Wave of protest becomes tsunami

MELVILLE council is under pressure from both sides of the Alfred Cove wave park debate to dump its mail ballot of electors and start the process again.

Following a farcical electors meeting on January 23 when more than 600 people were sent home without being able to cast a vote, the council has been sending out voting slips to those who registered on the night. The slips ask if they support the wave park group getting a lease on Tompkins Park.

However, the Herald has fielded numerous calls from both supporters and opponents claiming there’d been a hiccup in receiving their ballots or they’d attended on the night but for a variety of reasons didn’t get registered.

Stephen Robertson says he was a fan of the wave park until he discovered how much of Tompkins Park it would take up. Concerned about losing the green space, he and his family attended the electors meeting.

But while the others received their ballots, he didn’t.
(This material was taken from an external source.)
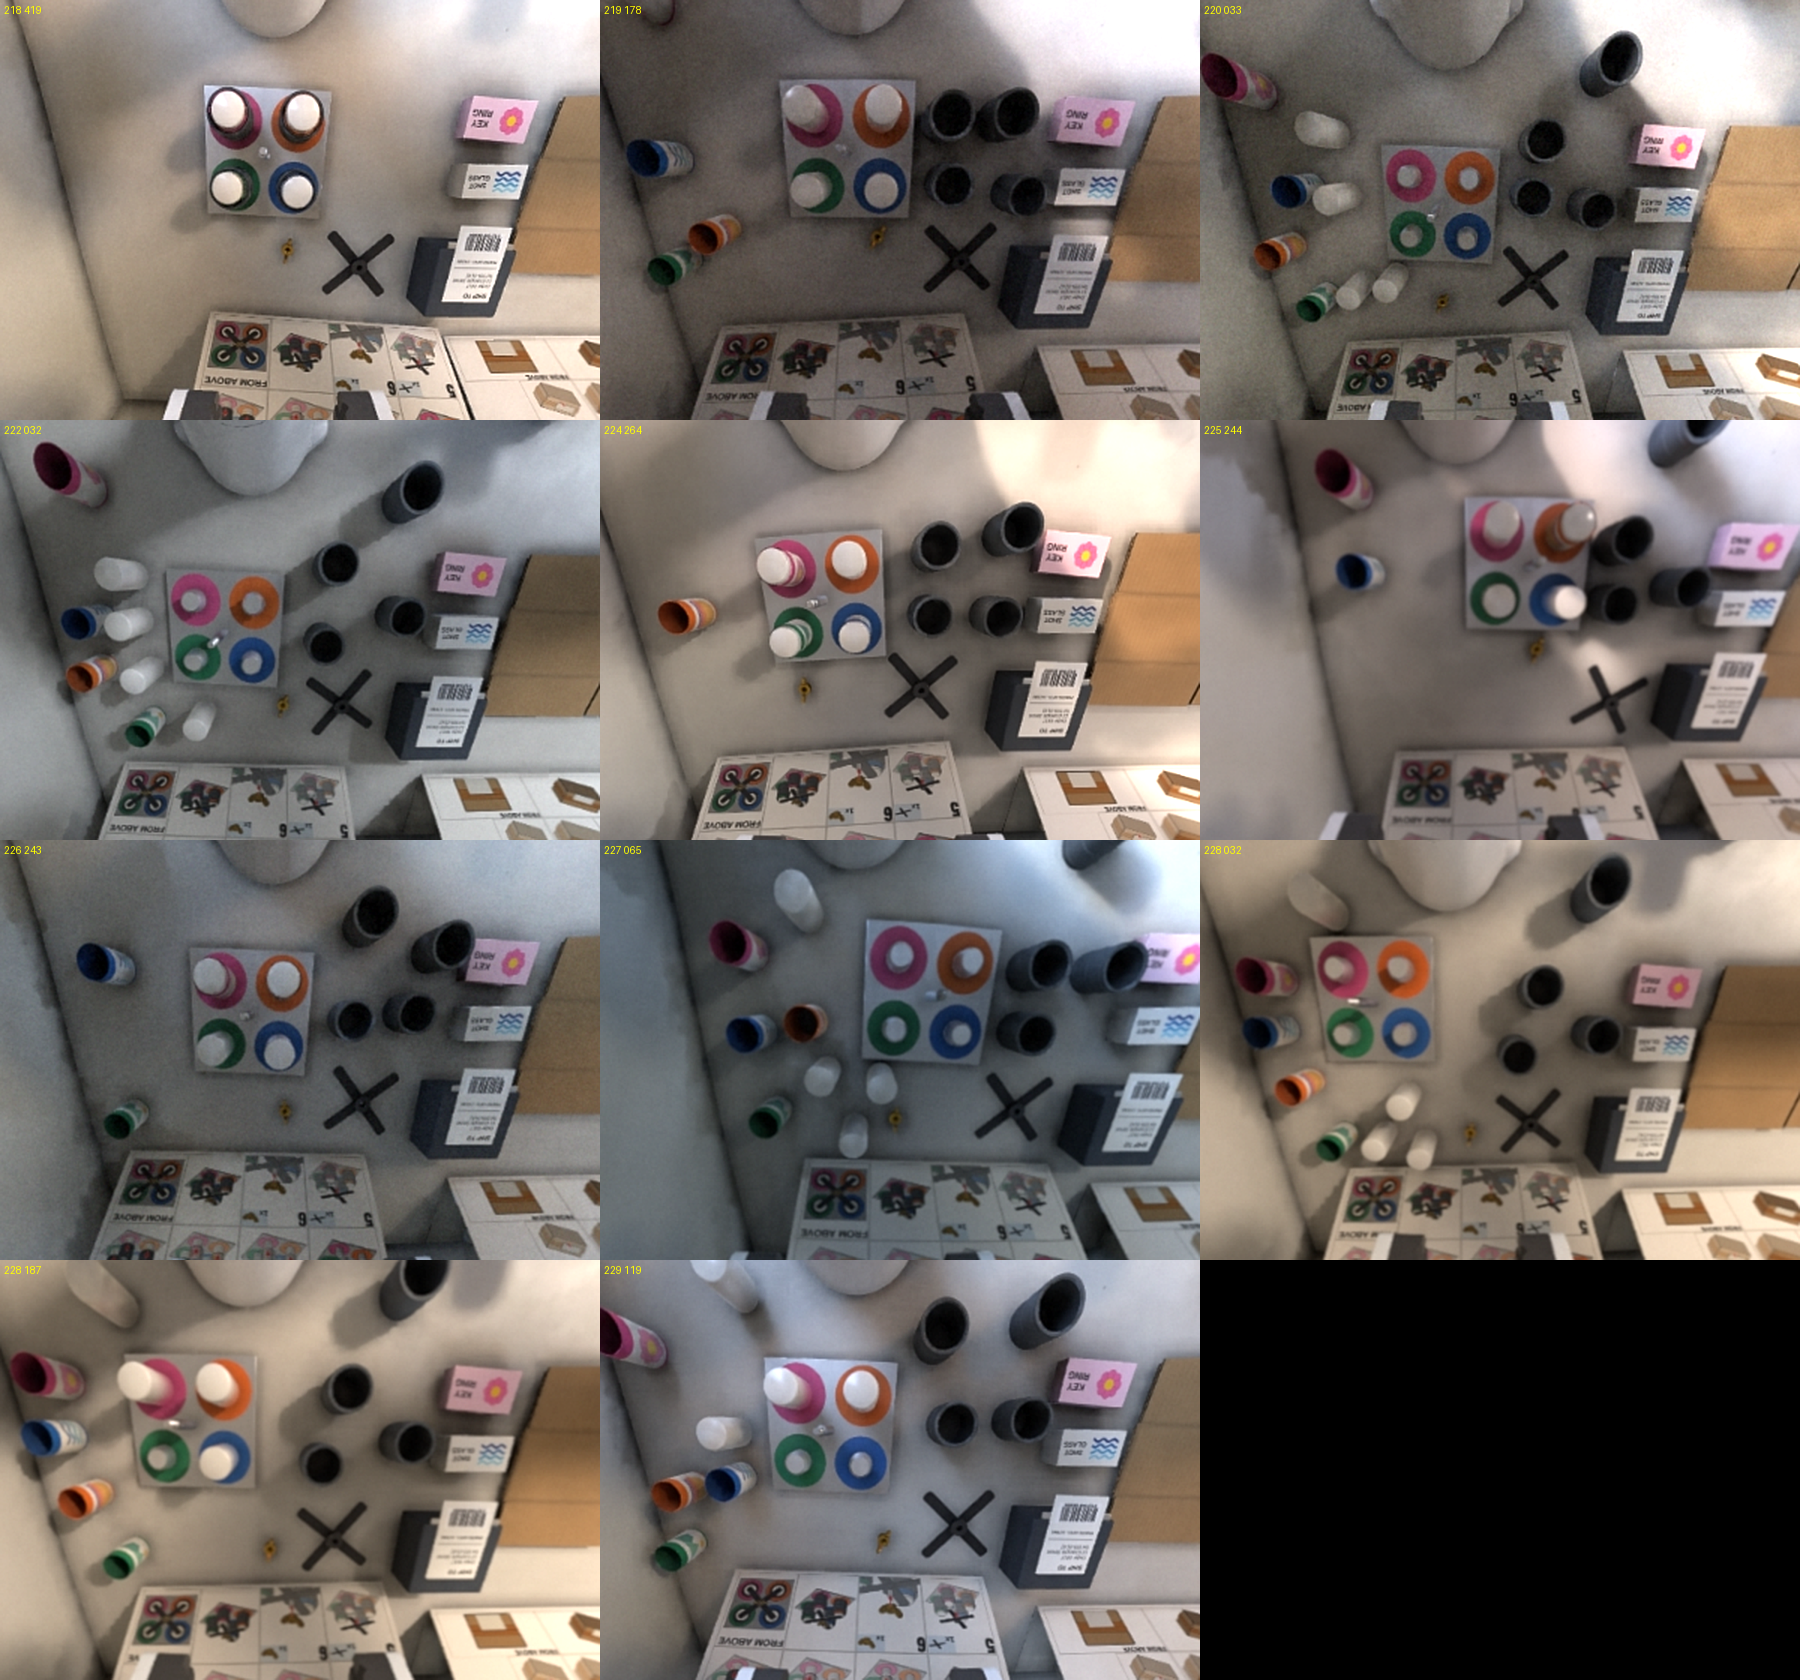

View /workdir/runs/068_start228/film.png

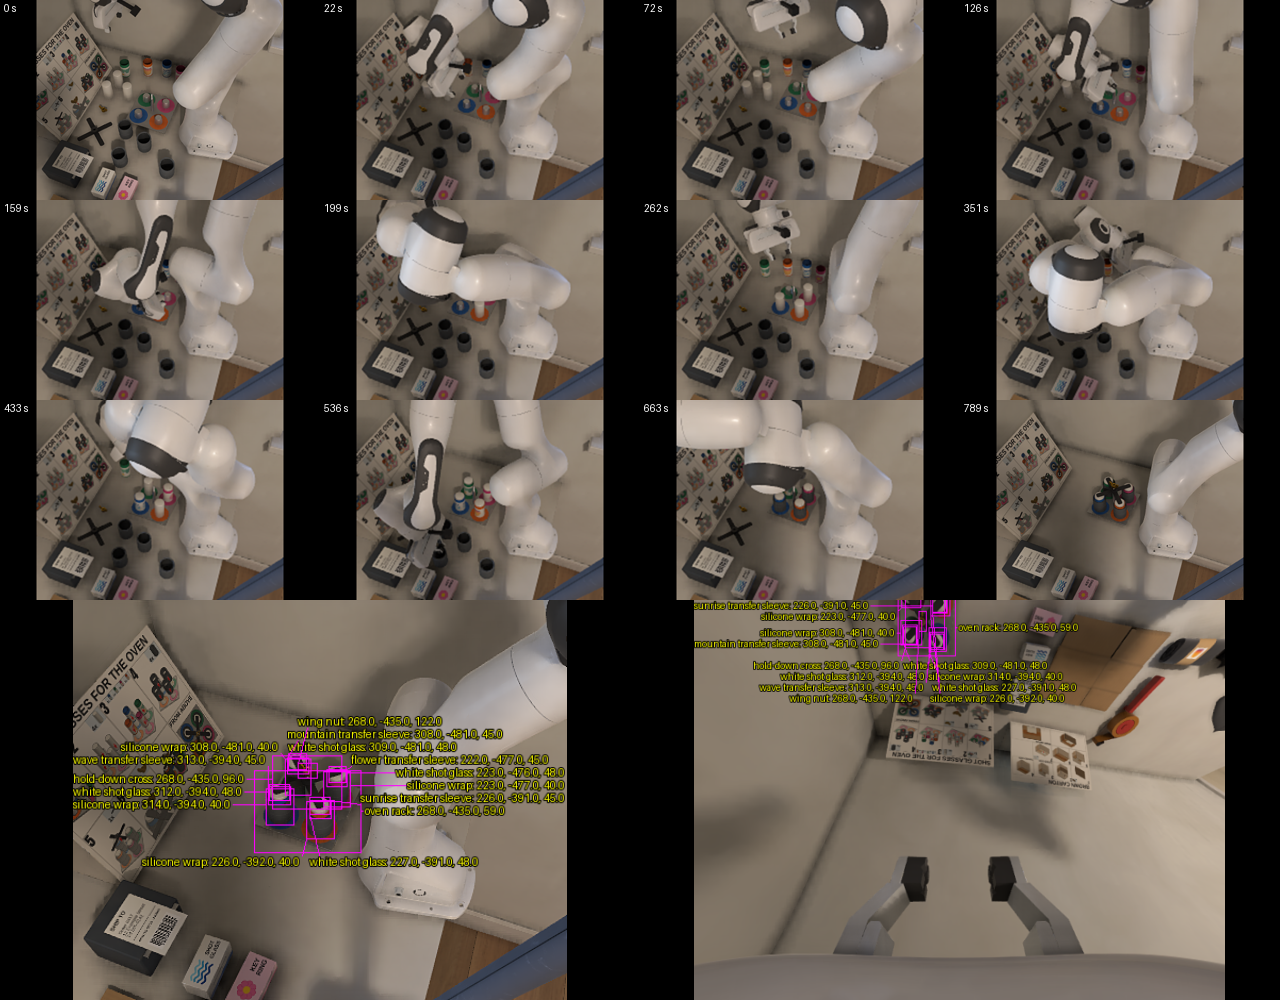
When he contacted the council, it turns out because he and another family member share the same first initials, council officers thought someone had goofed up and struck one name off the list.

“They did send me out another one, but the covering letter is addressed to a Mr Lyle Underwood,” Mr Robertson said in disgust.

“If I hadn’t been pro-active I wouldn’t have received my ballot, and then they couldn’t get their facts correct.”

Long-time Alfred Cove resident Marie Finucane supports the wave park, although that’s tempered by her respect for the Swan Estuary Reserves Action Group and its concerns about the facility’s impact on the adjacent bird sanctuary. She says most of her friends are opposed and she’s expecting some ribbing once they find out about her views.

Slip inside

Ms Finucane, who still remembers Atwell House as a dairy and her brother building bikes from parts salvaged at the old tip at the end of Norma Road (east of the proposal), says while she managed to slip inside the meeting because of a disability, her daughter and son-in-law had to stay outside. When it became obvious there wouldn’t be a vote, they left. They reported others with budding surfers still in their pram joined them because they needed to get home. They weren’t aware at the time that names were being collected for the ballot.

Wave Park Group says its also fielded “many unsolicited emails” of a similar nature.

“Some said they were at the meeting, but when things started going downhill and it appeared that a fair voting process would be impossible, they left,” said Sasha Jones, director of the company’s PR consultants Blue Dog Communications.

“Others said they were en route, but had phone calls from others there saying that it was such a circus and they shouldn’t bother, because surely a vote wouldn’t be cast under these circumstances.

“If the council want to truly understand the community’s view, then this process is unfair and incorrect.”

The lease was the main item on Tuesday’s agenda briefing forum at Melville council, and the Alfred Cove Action Group is crying foul.

Denied an opportunity to address the meeting, the group says council staff also misrepresented their submissions so councillors are being denied access to all the facts.

ACAG member David Maynier says single-line electronic submissions generated in favour of the proposal were given equal weight to considered statements made by opponents.

“The city provided a bland list of issues for and against the wave park, omitting many major issues from the against list, especially any (and there were many of these) that may have implied criticism of the city management of the project to date,” Mr Maynier said.